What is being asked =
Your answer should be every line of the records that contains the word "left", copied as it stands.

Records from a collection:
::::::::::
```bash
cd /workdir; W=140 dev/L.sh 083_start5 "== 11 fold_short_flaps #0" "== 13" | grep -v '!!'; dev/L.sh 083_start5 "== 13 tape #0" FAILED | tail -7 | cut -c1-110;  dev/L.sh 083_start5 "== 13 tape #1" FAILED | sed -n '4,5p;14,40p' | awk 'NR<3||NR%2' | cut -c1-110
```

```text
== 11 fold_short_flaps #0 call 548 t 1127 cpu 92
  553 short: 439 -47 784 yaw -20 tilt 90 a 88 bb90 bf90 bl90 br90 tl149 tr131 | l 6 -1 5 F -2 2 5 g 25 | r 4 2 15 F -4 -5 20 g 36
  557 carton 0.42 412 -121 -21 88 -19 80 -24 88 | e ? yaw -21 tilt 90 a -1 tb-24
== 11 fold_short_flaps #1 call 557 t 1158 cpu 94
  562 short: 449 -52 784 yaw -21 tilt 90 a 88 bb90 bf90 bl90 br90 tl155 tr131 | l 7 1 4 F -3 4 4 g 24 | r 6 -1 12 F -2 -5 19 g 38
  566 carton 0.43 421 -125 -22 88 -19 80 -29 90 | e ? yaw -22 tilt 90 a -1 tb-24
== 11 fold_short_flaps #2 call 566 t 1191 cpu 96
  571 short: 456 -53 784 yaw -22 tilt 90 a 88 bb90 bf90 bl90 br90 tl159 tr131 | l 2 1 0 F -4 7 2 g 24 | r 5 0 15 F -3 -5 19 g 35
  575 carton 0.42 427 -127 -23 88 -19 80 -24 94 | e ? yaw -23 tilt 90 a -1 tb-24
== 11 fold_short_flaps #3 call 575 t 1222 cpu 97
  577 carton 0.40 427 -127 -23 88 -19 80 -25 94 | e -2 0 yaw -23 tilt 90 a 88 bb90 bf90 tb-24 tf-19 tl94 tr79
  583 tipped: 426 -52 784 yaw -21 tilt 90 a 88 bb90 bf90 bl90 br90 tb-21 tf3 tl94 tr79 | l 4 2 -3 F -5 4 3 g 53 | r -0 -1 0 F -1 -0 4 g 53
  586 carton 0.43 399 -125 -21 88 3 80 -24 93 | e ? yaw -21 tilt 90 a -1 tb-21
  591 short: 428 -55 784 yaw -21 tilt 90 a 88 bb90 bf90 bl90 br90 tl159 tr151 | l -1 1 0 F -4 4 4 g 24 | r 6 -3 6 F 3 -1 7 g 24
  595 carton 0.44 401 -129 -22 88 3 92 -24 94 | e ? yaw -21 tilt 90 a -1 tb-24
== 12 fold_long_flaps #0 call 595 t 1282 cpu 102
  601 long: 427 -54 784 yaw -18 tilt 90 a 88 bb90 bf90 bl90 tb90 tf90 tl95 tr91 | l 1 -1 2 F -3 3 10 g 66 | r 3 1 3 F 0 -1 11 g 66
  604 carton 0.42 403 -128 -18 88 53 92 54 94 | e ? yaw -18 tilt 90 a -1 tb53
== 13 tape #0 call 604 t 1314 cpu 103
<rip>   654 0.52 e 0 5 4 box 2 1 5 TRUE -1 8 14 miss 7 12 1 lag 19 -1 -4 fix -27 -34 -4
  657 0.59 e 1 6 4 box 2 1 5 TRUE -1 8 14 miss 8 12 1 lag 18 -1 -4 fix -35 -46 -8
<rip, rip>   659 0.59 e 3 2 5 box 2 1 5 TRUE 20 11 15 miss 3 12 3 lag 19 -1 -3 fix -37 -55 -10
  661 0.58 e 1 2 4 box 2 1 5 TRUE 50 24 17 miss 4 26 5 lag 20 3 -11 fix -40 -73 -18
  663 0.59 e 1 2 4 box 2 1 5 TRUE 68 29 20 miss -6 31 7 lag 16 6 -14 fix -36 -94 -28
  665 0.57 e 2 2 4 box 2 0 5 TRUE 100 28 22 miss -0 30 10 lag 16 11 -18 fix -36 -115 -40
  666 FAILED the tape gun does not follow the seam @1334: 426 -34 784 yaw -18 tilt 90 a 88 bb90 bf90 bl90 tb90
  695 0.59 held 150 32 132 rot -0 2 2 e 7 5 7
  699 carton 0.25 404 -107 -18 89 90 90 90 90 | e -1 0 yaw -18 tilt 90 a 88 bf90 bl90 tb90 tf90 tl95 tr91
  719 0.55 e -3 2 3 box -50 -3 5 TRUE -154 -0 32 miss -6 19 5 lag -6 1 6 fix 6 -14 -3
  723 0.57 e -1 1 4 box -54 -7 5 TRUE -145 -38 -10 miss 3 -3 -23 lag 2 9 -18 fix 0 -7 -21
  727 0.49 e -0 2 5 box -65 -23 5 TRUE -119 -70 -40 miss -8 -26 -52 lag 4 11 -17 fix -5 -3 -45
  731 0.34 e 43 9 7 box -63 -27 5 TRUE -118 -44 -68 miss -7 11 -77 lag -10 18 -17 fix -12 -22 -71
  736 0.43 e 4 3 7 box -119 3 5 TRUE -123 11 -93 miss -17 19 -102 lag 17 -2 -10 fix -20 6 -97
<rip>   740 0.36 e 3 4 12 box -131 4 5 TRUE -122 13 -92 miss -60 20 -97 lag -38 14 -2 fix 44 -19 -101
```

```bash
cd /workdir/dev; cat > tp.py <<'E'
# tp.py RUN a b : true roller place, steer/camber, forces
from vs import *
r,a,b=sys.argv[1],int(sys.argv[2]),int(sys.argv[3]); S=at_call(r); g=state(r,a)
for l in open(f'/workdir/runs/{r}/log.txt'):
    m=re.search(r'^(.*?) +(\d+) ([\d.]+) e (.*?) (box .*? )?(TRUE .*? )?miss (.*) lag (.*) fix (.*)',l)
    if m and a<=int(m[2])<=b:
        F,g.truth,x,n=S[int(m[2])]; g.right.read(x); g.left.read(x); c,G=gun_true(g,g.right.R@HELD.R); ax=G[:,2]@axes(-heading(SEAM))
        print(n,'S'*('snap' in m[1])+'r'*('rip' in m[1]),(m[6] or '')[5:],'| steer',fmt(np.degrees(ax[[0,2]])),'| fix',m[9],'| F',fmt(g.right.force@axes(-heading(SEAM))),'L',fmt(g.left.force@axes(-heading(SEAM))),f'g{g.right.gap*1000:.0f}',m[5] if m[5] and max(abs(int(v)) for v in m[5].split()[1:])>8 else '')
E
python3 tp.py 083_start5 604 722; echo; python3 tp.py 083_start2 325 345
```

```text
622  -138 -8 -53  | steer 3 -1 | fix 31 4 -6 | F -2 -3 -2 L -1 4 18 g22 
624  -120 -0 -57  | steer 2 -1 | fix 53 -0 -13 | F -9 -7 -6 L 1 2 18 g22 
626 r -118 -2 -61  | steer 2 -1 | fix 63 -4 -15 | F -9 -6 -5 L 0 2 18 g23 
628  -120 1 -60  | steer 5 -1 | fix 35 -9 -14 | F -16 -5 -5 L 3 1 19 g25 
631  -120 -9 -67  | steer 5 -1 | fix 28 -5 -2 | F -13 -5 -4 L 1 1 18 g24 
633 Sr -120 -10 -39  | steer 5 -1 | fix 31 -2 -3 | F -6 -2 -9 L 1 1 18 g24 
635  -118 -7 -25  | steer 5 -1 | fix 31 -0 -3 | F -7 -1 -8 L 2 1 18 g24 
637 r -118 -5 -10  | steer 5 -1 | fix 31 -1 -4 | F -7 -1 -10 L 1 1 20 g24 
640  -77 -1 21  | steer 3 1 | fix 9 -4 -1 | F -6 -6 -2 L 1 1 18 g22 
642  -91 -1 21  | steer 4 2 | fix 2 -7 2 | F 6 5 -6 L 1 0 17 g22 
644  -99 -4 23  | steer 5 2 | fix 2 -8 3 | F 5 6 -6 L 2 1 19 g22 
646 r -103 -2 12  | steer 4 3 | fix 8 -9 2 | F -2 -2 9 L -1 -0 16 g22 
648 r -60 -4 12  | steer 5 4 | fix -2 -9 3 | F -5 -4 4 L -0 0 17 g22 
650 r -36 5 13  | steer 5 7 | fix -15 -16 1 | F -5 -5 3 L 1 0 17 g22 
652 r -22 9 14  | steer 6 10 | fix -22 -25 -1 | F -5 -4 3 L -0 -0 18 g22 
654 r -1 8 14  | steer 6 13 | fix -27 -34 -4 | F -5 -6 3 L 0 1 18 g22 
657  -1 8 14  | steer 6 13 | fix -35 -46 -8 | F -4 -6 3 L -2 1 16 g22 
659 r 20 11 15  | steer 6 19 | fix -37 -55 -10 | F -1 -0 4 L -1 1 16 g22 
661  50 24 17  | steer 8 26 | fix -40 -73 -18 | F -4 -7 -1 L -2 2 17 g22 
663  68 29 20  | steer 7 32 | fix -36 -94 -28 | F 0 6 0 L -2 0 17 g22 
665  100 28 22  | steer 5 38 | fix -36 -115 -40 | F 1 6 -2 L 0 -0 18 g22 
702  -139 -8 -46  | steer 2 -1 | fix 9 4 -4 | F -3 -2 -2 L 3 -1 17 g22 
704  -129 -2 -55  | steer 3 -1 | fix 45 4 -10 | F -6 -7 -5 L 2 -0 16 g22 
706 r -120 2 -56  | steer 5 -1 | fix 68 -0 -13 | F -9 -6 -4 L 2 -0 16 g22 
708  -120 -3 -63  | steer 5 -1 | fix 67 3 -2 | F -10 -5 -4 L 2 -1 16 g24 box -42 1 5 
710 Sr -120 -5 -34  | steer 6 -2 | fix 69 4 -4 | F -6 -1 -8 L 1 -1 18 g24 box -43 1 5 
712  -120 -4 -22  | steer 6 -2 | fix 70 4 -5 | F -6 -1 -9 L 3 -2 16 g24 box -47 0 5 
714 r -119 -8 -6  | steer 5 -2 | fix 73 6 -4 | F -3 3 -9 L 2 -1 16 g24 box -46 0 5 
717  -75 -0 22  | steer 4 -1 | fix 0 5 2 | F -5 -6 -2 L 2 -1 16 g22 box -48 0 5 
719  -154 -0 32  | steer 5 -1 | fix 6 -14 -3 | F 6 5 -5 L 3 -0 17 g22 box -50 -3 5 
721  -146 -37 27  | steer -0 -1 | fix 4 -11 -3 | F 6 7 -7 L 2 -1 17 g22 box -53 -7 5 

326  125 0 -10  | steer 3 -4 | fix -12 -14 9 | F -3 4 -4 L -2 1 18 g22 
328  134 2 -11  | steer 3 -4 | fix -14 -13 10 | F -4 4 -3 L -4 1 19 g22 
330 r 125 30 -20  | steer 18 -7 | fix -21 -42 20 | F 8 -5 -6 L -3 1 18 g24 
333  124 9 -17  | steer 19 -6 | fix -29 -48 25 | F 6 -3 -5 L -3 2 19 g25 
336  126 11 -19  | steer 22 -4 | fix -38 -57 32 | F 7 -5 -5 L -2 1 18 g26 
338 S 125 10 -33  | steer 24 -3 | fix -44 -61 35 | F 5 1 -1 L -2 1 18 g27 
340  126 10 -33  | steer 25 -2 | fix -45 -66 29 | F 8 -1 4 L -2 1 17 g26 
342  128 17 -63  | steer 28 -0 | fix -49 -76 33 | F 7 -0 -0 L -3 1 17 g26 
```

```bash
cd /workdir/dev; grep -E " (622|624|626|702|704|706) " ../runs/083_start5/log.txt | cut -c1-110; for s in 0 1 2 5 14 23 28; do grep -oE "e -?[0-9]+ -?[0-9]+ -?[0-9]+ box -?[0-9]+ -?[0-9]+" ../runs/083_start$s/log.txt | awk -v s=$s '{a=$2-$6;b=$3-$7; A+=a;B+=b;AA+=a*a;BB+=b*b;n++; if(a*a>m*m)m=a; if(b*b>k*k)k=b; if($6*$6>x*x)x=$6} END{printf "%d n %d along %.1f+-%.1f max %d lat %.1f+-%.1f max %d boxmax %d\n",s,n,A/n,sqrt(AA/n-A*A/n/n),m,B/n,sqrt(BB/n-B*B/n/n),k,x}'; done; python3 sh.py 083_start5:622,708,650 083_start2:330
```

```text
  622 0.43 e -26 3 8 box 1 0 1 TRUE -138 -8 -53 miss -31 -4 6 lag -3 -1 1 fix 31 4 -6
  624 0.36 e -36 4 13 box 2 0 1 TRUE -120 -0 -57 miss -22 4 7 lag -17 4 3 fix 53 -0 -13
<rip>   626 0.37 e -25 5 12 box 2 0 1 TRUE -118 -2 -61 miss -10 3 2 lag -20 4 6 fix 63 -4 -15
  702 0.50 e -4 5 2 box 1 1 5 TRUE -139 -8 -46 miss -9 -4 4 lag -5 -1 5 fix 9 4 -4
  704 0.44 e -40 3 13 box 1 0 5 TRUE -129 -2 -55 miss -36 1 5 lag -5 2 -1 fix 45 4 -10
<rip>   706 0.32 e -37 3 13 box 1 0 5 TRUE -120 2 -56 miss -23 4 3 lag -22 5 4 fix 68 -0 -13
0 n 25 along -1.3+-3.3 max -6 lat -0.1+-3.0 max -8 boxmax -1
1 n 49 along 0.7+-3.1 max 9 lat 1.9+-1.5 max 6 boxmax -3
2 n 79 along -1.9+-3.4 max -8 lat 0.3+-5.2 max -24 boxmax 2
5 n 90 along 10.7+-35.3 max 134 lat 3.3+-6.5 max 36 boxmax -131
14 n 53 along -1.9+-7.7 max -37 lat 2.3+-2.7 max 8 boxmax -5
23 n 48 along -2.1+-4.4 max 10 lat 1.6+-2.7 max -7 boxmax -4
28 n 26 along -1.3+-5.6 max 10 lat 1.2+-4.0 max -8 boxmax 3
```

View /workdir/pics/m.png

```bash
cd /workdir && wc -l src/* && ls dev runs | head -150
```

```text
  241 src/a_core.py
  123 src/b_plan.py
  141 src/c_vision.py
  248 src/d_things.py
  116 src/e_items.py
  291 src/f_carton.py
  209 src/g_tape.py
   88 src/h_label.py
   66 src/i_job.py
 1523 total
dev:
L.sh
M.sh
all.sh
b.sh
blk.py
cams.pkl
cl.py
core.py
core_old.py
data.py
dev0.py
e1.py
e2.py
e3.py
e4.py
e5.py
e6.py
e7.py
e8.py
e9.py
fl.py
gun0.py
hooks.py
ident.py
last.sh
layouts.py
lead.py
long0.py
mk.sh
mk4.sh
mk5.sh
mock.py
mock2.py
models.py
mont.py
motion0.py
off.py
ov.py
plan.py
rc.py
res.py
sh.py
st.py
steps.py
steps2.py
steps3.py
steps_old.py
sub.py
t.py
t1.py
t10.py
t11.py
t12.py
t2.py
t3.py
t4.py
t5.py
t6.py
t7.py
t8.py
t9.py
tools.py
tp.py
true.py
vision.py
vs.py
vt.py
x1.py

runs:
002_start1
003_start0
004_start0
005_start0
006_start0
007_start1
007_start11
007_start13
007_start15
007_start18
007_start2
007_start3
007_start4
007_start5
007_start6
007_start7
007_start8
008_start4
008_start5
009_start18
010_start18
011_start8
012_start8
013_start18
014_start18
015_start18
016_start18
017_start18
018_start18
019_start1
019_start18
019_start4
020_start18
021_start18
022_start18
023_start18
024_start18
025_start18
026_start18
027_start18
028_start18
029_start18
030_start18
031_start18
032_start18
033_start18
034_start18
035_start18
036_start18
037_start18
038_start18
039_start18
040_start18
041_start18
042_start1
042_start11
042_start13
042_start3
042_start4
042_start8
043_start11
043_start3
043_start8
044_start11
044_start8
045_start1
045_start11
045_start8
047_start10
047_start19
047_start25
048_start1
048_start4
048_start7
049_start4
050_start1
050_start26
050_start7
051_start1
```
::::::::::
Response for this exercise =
        F,g.truth,x,n=S[int(m[2])]; g.right.read(x); g.left.read(x); c,G=gun_true(g,g.right.R@HELD.R); ax=G[:,2]@axes(-heading(SEAM))
        print(n,'S'*('snap' in m[1])+'r'*('rip' in m[1]),(m[6] or '')[5:],'| steer',fmt(np.degrees(ax[[0,2]])),'| fix',m[9],'| F',fmt(g.right.force@axes(-heading(SEAM))),'L',fmt(g.left.force@axes(-heading(SEAM))),f'g{g.right.gap*1000:.0f}',m[5] if m[5] and max(abs(int(v)) for v in m[5].split()[1:])>8 else '')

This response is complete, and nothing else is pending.